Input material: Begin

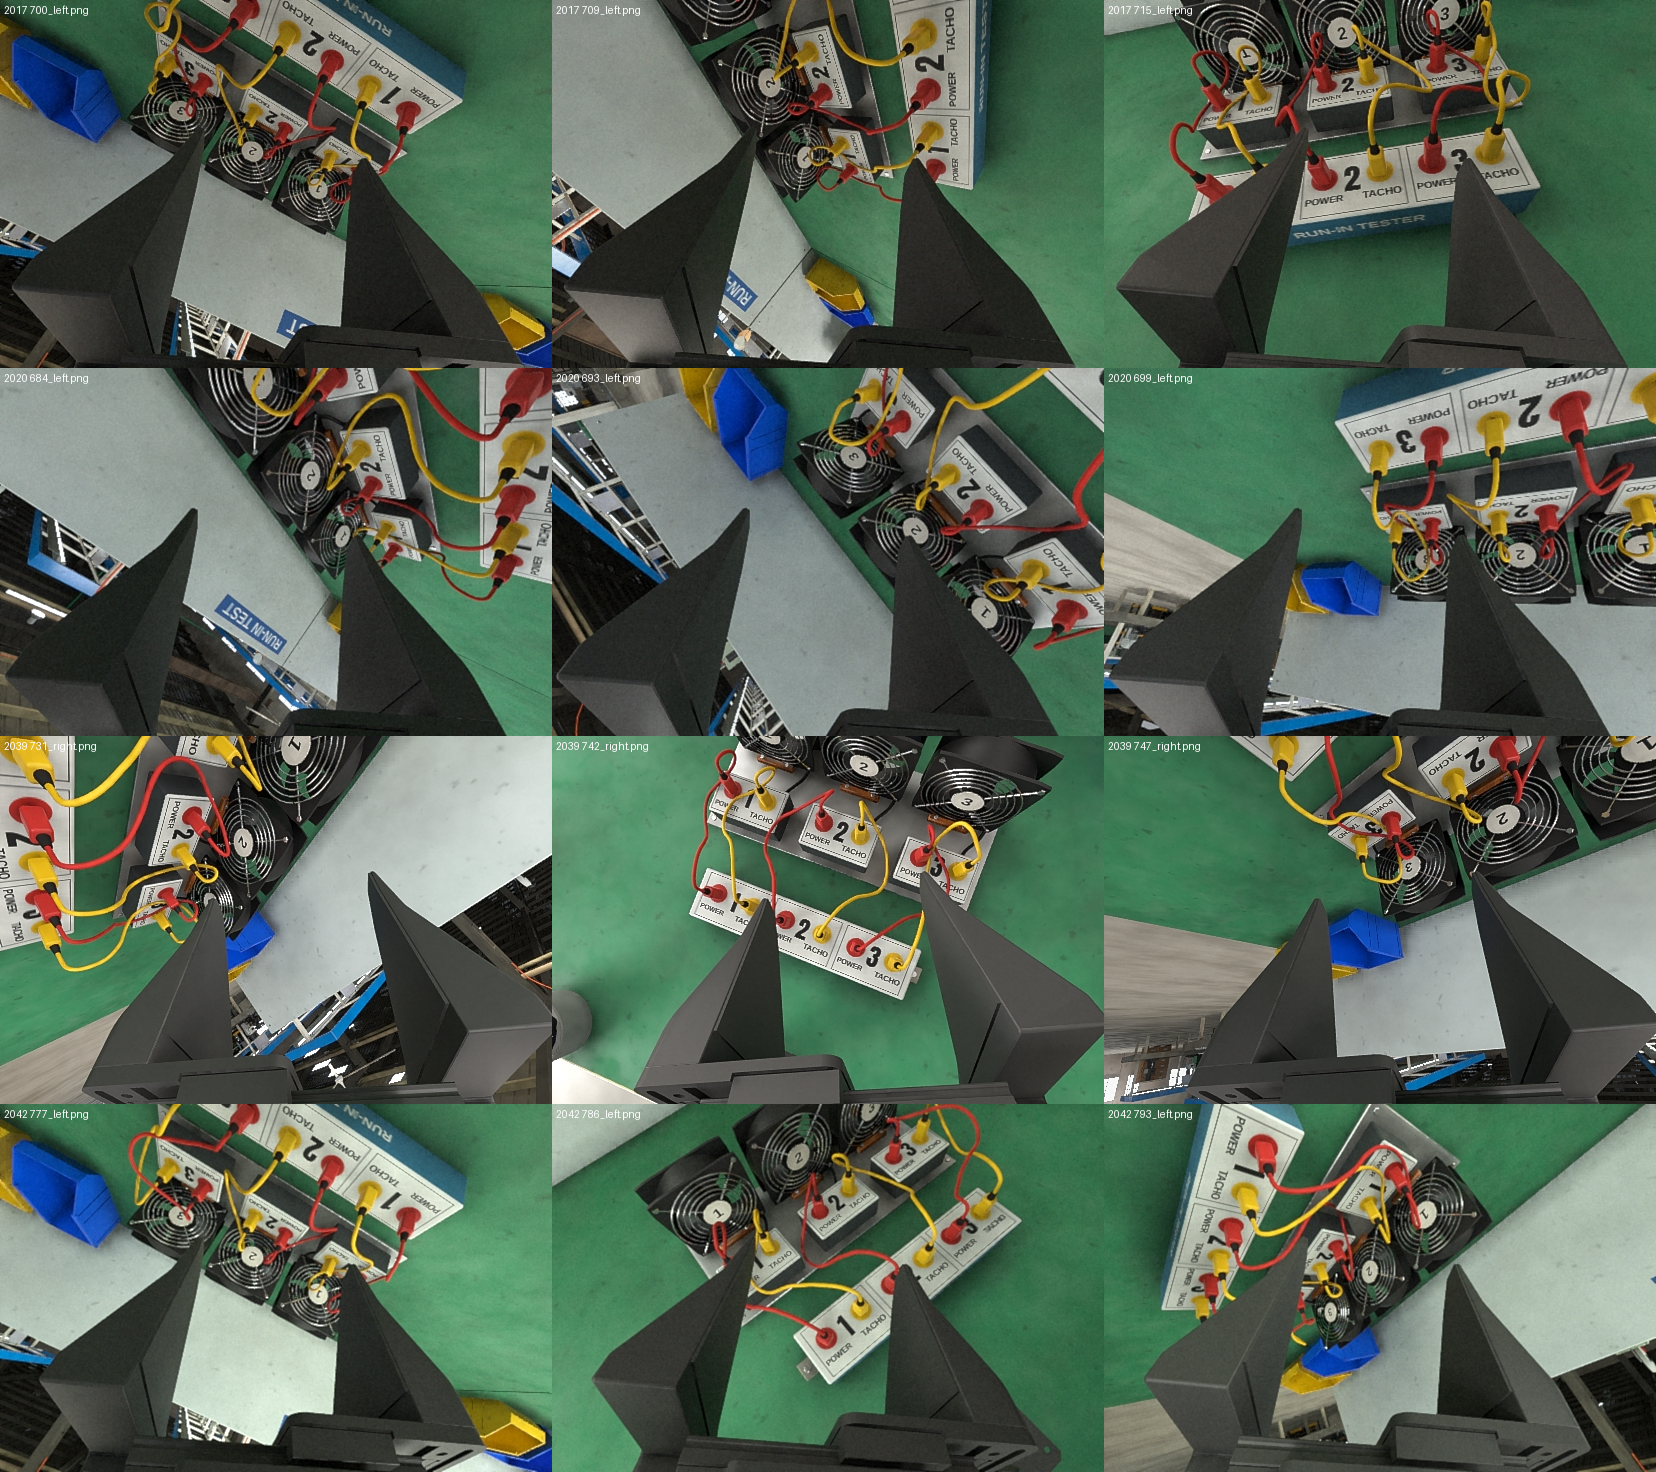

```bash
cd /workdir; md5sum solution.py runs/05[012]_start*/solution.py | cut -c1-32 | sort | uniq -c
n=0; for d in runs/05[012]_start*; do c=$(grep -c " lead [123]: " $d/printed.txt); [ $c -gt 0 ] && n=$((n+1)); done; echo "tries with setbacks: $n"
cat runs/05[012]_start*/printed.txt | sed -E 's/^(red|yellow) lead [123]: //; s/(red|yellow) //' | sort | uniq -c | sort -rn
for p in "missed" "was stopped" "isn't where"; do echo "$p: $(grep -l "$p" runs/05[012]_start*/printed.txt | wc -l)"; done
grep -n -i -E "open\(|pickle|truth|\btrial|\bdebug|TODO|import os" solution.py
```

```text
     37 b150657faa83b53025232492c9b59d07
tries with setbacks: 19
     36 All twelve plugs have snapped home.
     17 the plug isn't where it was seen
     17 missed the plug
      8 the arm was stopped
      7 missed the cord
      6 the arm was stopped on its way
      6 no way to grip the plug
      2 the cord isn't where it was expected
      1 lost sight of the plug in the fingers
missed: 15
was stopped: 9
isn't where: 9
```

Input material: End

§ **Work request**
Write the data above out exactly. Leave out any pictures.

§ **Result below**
```bash
cd /workdir; md5sum solution.py runs/05[012]_start*/solution.py | cut -c1-32 | sort | uniq -c
n=0; for d in runs/05[012]_start*; do c=$(grep -c " lead [123]: " $d/printed.txt); [ $c -gt 0 ] && n=$((n+1)); done; echo "tries with setbacks: $n"
cat runs/05[012]_start*/printed.txt | sed -E 's/^(red|yellow) lead [123]: //; s/(red|yellow) //' | sort | uniq -c | sort -rn
for p in "missed" "was stopped" "isn't where"; do echo "$p: $(grep -l "$p" runs/05[012]_start*/printed.txt | wc -l)"; done
grep -n -i -E "open\(|pickle|truth|\btrial|\bdebug|TODO|import os" solution.py
```

```text
     37 b150657faa83b53025232492c9b59d07
tries with setbacks: 19
     36 All twelve plugs have snapped home.
     17 the plug isn't where it was seen
     17 missed the plug
      8 the arm was stopped
      7 missed the cord
      6 the arm was stopped on its way
      6 no way to grip the plug
      2 the cord isn't where it was expected
      1 lost sight of the plug in the fingers
missed: 15
was stopped: 9
isn't where: 9
```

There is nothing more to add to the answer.